Temporal collaborative attention for wind power forecasting

Wind power serves as a clean and sustainable form of energy. However, its generation is fraught with variability and uncertainty, owing to the stochastic and dynamic characteristics of wind. Accurate forecasting of wind power is indispensable for the efficient planning, operation, and grid integration of wind energy systems. In this paper, we introduce a novel forecasting method termed Temporal Collaborative Attention (TCOAT). This data-driven approach is designed to capture both temporal and spatial dependencies in wind power generation data, as well as discern long-term and short-term patterns. Utilizing attention mechanisms, TCOAT dynamically adjusts the weights of each input variable and time step based on their contextual relevance for forecasting. Furthermore, the method employs collaborative attention units to assimilate directional and global information from the input data. It also explicitly models the interactions and correlations among different variables or time steps through the use of self-attention and cross-attention mechanisms. To integrate long-term and short-term information effectively, TCOAT incorporates a temporal fusion layer that employs concatenation and mapping operations, along with hierarchical feature extraction and aggregation. We validate the efficacy of TCOAT through extensive experiments on a real-world wind power generation dataset from Greece and compare its performance against twenty-two state-of-the-art methods.
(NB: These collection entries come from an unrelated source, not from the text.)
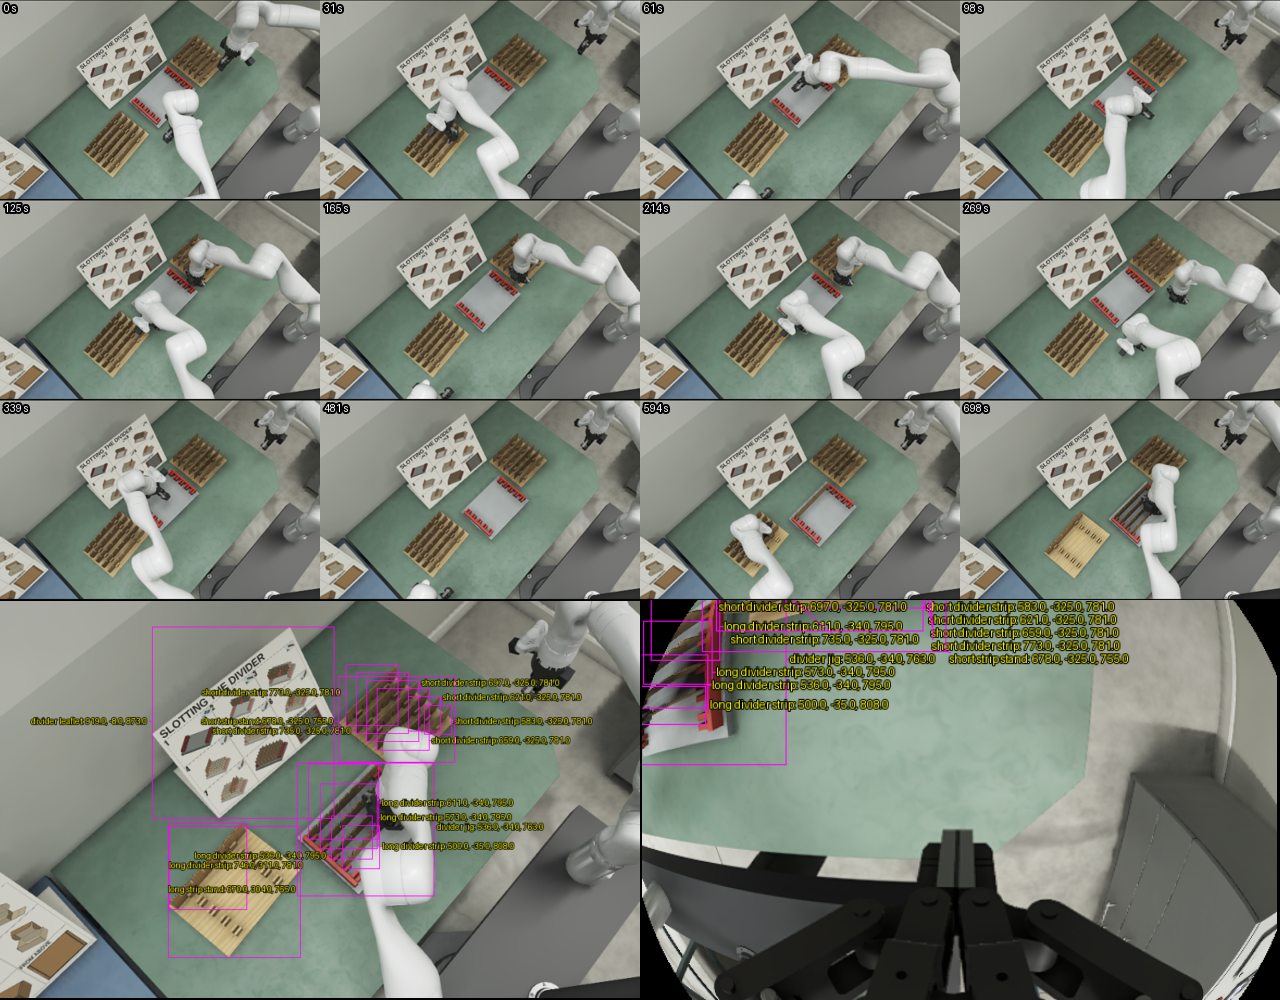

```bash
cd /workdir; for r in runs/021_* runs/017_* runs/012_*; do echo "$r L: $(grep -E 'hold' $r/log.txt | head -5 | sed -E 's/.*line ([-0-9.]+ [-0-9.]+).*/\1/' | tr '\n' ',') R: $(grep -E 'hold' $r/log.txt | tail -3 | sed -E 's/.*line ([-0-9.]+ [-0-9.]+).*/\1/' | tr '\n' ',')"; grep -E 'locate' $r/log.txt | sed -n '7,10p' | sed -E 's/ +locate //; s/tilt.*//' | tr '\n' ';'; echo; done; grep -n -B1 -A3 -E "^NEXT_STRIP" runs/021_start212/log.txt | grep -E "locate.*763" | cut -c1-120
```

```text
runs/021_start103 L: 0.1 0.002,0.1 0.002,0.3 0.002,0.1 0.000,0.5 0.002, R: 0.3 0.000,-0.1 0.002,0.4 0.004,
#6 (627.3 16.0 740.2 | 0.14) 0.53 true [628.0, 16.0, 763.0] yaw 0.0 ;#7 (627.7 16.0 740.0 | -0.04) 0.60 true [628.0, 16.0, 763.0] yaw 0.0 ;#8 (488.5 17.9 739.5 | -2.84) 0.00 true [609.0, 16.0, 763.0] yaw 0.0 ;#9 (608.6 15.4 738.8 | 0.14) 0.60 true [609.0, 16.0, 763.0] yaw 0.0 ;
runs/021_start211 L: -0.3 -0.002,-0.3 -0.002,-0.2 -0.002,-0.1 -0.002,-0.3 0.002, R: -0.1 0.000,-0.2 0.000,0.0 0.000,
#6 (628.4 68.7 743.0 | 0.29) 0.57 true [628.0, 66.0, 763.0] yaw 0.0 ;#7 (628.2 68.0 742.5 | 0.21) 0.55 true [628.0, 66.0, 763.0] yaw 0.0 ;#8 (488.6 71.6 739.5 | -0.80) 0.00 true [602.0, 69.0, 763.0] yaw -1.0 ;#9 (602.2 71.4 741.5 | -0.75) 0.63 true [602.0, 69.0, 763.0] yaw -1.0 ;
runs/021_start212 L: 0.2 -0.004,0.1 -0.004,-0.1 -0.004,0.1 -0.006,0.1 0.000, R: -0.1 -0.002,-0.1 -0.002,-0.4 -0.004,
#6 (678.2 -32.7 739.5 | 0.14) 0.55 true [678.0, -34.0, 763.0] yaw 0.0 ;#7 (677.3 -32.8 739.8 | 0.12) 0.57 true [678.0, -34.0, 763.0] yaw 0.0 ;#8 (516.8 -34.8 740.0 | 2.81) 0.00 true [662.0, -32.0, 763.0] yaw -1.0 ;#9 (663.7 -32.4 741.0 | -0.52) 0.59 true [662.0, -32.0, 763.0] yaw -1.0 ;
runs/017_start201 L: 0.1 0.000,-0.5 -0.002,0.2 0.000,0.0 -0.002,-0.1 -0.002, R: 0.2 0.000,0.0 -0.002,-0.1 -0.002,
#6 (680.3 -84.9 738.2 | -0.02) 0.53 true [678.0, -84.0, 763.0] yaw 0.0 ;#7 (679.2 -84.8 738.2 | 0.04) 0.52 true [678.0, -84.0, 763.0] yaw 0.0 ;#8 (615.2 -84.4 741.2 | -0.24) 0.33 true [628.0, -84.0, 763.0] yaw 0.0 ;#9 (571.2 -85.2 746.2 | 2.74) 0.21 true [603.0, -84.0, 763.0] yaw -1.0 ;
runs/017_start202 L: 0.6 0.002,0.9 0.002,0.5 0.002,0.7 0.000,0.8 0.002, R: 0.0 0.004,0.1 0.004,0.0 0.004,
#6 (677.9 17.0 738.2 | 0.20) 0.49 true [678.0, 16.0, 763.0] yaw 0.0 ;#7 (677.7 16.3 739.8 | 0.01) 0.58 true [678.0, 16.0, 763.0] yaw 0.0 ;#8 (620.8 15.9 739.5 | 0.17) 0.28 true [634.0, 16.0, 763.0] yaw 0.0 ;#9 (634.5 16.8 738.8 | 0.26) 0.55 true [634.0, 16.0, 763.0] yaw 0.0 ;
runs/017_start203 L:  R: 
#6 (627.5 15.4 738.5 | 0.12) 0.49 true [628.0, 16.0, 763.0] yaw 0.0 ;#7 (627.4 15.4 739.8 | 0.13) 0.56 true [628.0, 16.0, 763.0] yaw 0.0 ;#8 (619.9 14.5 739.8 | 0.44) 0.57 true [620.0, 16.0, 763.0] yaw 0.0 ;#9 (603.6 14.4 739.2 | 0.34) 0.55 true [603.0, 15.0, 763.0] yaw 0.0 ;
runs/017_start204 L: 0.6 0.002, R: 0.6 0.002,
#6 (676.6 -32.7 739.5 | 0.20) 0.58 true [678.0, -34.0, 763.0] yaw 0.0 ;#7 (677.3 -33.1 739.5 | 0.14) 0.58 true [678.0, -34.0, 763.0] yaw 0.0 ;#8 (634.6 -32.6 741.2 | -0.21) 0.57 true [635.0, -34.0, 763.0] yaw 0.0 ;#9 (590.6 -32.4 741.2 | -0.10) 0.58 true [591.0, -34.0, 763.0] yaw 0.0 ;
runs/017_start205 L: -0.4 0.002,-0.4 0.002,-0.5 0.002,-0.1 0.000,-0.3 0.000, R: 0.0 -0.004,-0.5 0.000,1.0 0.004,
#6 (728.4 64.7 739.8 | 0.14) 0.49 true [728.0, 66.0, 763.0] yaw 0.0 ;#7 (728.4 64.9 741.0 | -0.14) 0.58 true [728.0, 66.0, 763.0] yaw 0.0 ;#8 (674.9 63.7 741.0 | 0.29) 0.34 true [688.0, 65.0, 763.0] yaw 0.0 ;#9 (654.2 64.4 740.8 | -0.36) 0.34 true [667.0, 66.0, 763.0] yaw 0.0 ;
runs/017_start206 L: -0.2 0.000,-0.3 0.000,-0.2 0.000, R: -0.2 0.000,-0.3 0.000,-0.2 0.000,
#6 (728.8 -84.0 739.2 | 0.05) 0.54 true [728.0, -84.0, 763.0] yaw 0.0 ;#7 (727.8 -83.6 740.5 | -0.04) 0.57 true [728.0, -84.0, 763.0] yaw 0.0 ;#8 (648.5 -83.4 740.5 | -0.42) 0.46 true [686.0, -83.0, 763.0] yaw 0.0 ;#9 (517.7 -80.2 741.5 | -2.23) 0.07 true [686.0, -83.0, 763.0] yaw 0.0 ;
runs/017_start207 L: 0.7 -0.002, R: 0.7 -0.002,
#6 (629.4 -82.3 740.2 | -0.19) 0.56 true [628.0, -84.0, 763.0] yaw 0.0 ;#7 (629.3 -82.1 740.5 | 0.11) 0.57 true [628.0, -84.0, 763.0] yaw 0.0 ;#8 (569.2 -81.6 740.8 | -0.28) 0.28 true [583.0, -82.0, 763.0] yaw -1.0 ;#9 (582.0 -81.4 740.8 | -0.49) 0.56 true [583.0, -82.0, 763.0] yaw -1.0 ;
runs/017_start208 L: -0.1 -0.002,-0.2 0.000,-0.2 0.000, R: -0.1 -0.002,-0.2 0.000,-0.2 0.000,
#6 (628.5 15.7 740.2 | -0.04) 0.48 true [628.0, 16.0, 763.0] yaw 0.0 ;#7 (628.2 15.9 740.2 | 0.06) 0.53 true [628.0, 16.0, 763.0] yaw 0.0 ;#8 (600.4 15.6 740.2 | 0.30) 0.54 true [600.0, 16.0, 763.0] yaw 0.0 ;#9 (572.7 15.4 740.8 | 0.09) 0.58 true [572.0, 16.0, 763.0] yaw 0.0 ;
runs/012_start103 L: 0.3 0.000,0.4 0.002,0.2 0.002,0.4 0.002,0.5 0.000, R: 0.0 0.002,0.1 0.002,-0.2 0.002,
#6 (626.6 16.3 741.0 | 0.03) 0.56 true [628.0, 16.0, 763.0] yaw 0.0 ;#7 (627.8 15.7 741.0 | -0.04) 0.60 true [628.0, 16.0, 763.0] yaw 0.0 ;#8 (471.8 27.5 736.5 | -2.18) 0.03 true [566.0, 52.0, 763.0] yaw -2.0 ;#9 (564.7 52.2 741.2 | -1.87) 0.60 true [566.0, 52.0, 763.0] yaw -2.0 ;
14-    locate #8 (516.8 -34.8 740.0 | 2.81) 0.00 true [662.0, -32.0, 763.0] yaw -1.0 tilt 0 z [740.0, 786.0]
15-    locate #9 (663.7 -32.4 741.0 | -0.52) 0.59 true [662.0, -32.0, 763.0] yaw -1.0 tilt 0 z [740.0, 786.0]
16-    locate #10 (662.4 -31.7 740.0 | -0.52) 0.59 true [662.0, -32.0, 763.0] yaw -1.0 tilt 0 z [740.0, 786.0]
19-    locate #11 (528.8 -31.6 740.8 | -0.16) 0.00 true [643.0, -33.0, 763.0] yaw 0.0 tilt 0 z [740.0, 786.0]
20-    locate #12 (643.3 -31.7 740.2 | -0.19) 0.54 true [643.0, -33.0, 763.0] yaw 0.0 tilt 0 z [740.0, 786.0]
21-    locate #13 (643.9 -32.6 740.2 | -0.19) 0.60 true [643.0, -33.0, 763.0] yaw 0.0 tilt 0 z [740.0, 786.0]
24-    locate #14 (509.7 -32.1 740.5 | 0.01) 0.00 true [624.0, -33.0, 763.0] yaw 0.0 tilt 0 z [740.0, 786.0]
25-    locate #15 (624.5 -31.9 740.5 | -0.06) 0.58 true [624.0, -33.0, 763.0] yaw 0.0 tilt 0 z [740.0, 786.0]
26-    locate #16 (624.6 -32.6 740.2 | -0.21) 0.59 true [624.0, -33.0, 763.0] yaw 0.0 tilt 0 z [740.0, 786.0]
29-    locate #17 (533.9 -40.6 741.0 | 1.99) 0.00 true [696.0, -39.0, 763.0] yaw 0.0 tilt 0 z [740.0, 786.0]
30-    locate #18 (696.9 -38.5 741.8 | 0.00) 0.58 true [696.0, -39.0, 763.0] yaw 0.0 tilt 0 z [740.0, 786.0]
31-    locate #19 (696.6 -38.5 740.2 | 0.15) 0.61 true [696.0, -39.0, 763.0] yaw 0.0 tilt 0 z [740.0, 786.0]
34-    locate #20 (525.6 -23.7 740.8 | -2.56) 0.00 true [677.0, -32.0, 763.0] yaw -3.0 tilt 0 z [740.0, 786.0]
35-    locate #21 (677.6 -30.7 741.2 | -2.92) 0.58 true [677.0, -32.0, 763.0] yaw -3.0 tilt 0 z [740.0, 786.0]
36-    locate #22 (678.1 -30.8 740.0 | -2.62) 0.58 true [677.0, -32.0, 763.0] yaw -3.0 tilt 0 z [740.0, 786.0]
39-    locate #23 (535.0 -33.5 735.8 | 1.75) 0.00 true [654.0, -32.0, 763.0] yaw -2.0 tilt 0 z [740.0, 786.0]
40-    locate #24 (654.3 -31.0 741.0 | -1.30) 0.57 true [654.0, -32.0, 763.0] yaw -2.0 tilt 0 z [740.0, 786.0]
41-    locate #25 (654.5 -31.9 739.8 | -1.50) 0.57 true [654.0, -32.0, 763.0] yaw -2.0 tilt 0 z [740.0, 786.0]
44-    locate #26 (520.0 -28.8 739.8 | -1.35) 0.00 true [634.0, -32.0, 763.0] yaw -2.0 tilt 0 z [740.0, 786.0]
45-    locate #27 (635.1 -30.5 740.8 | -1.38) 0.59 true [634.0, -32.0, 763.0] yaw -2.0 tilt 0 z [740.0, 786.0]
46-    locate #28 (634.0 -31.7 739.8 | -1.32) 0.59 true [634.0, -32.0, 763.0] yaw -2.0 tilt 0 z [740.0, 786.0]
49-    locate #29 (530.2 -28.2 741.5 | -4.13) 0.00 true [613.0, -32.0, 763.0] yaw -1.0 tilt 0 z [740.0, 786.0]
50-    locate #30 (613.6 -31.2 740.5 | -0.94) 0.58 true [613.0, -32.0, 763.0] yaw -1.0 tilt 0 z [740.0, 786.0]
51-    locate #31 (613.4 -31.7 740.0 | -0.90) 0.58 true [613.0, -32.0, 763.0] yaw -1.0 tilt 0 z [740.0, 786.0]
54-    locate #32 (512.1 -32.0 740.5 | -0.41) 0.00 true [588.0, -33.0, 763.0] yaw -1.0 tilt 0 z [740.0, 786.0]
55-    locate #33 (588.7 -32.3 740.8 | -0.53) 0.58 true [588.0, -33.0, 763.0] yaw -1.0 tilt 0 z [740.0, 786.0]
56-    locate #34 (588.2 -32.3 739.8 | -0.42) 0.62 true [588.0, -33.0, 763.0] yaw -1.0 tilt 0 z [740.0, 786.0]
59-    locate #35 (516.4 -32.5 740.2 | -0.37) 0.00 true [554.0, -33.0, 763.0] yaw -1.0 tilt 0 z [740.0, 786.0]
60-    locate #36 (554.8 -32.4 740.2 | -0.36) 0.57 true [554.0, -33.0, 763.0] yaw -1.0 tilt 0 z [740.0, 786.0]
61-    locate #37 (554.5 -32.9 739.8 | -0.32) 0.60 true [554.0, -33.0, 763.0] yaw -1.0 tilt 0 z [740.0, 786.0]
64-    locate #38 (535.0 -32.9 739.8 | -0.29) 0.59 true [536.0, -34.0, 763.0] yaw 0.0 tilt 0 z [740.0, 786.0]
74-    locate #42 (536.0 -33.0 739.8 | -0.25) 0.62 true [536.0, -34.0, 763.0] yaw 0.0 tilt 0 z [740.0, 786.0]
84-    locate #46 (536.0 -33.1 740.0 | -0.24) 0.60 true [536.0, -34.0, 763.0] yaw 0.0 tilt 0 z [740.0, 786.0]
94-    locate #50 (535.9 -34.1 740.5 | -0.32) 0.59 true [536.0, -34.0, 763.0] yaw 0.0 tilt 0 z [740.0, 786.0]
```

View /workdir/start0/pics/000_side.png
Experimental results demonstrate that TCOAT outperforms existing methods in terms of both accuracy and robustness in wind power forecasting. Moreover, we conduct a generality study on an additional real-world dataset from a different climate condition and wind power characteristics. The results show that TCOAT can achieve comparable or better performance than the state-of-the-art methods, confirming the generalization ability of TCOAT.